More than two dozen varieties of basil grow in Madalene Hill’s Round Top, Texas patio garden. Among them, one of the real standouts is green pepper basil, a remarkable old herb with centuries of use in various cultures. Ocimum selloi is becoming increasingly popular now in the United States, with a distinctive flavor that is just as its name implies—a combination of green pepper and basil. Its deep-green leaves are considerably longer than those of other basils, making it more closely resemble a pepper plant. This unusual plant has a milder, more complex flavor than most of its cousins.

O. selloi was first collected near Chiapas, Mexico, by botanist Dennis E. Breedlove, curator emeritus of the California Academy of Sciences. The area is well known for producing an array of fascinating edible plants, including several varieties of chilhuacle peppers.

Art Tucker, Ph.D., of Delaware State University, who has done a preliminary analysis on green pepper basil, reports smelling the green pepper pyrazines in the plant but says he has not completely isolated the chemicals.
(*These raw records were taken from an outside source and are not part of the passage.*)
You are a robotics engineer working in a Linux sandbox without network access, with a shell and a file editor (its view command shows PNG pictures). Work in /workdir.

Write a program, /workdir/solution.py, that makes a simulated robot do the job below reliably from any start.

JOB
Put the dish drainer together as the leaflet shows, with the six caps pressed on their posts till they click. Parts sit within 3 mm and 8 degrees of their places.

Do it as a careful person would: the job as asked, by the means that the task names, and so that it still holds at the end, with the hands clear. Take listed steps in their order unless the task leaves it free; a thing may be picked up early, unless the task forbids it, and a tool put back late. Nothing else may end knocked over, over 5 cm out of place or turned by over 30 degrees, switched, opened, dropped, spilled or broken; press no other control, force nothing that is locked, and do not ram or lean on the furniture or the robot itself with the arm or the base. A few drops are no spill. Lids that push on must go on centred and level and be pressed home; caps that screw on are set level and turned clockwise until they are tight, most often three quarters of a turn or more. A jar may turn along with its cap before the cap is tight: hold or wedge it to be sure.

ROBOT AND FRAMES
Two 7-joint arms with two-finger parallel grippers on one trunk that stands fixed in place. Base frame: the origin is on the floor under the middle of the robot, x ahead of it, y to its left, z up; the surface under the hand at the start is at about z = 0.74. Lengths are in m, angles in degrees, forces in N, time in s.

He said, “My nose smells the green pepper pyrazines so they’re probably there, but I can’t report a level yet.”

Basil essential oils traditionally have been used to kill or repel insects, to flavor foods, in fragrances, in folk medicine and as condiments. In Brazil, O. selloi has been used to treat stomachaches and as an anti-inflammatory remedy. A 2003 study conducted at the State University of Ponta Grossa in Brazil found green pepper basil’s oil to be an effective mosquito repellent that wasn’t irritating to human skin.